= Ibn Hatim =

13th century official and historian in Yemen

Badr al-Dīn Muḥammad ibn Ḥātim al-Hamdānī, commonly known simply as Ibn Hatim, was a 13th-century official and historian in Yemen, under the Rasulid dynasty.

Very little is known about Ibn Hatim's life, all of which is gleaned from his chief historical work, Kitāb al-Simṭ al-ghālī al-thaman fī akhbār al-mulūk min al-Ghuzz bi’l-Yaman. His date of birth is unknown, but he was a member of the Banu Hatim clan of the Banu Yam, who were dominant in the region of the provincial capital, Sana'a. Although an adherent of Tayyibi Isma'ilism, he managed to have a successful career under the Sunni Rasulids, rising under Sultan al-Muzaffar Yusuf I to become one of only a handful of officials "employed by the sultan in the capacity of roving ambassador, personally representing him wherever in the country he was needed, now negotiating with recalcitrant tribes, now conveying a personal message from the sultan, at times even participating in military operations" (G. R. Smith). The date of his death is likewise unknown.
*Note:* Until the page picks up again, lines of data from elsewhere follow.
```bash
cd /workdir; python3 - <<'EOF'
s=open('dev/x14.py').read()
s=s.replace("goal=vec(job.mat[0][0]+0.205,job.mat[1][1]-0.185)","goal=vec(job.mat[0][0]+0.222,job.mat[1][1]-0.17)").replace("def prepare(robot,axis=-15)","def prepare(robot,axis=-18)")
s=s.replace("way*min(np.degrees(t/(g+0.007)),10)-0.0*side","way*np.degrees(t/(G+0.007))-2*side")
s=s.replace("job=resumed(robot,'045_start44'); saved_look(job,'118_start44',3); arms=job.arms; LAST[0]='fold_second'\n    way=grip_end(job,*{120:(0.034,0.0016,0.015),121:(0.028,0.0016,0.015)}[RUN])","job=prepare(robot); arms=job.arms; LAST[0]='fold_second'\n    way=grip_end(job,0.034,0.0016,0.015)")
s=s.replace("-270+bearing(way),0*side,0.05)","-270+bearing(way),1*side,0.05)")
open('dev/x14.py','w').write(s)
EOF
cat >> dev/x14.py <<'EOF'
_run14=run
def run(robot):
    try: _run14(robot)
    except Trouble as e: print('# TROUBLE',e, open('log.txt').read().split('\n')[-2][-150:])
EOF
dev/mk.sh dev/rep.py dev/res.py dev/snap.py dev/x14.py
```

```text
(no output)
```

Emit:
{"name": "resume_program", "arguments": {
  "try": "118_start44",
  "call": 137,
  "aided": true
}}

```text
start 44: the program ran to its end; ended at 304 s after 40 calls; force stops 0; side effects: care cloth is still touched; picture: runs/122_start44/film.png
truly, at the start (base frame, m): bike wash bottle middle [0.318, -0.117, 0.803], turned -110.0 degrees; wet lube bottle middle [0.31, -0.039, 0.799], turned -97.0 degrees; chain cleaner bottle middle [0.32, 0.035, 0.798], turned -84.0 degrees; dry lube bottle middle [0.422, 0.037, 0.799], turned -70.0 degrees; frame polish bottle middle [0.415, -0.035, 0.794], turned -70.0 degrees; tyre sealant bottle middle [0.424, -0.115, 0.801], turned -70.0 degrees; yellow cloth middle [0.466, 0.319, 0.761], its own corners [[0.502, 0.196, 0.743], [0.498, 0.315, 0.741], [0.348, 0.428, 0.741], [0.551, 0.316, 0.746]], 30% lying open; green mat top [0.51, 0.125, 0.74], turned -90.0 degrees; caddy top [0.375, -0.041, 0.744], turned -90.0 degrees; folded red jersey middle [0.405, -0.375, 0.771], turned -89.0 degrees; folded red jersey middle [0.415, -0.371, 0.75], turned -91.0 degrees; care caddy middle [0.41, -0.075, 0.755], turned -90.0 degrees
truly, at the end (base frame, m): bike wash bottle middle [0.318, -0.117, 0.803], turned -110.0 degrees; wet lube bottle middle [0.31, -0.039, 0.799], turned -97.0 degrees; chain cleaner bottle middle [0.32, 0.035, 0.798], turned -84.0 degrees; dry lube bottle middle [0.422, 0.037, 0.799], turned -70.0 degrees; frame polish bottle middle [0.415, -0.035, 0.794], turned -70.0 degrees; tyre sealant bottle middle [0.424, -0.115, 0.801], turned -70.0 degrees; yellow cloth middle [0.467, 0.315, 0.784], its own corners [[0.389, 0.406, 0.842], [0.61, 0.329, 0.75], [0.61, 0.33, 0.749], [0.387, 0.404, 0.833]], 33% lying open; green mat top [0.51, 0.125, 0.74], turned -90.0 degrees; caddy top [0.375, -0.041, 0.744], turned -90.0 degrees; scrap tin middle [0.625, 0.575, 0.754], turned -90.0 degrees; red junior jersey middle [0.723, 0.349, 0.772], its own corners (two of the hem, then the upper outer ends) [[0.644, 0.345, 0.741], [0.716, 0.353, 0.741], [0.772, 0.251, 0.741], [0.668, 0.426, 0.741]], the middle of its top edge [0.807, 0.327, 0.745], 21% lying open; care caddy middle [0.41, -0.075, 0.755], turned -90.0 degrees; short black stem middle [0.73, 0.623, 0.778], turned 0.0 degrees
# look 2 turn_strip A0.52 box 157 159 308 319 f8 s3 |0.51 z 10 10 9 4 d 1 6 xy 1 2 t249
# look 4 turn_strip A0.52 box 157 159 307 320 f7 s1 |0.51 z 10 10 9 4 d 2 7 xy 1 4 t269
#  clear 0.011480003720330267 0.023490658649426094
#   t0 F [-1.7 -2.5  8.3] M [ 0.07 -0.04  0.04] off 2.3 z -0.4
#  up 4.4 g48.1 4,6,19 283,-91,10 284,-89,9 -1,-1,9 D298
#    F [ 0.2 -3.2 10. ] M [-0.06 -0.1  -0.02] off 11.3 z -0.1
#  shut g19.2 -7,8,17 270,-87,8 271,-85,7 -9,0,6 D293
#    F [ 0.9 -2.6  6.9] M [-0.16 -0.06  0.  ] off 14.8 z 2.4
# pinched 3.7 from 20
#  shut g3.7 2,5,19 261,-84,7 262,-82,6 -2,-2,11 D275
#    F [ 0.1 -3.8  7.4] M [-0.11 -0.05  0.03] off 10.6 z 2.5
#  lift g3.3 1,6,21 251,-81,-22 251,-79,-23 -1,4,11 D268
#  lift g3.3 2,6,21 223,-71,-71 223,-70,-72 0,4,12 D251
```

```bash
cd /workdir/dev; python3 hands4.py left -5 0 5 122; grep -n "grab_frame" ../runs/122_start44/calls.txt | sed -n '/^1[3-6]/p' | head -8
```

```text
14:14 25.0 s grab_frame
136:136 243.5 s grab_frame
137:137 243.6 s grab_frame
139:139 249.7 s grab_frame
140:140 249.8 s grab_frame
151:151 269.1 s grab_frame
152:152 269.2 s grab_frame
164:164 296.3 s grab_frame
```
Ibn Hatim wrote two historical works, the first being Kitāb al-ʿIqd al-thamīn fī akhbār mulūk al-Yaman al-mutaʾakhkhirīn, a general history of Yemen, which has not survived. He is therefore known from his other work, the Kitāb al-Simṭ, a history of Yemen under the Ayyubids and the first two Rasulid sultans. G. R. Smith writes that despite a slight bias towards his own clan, Ibn Hatim's account is "a refreshingly impartial one", and contains much unique information about the country during the period it covers.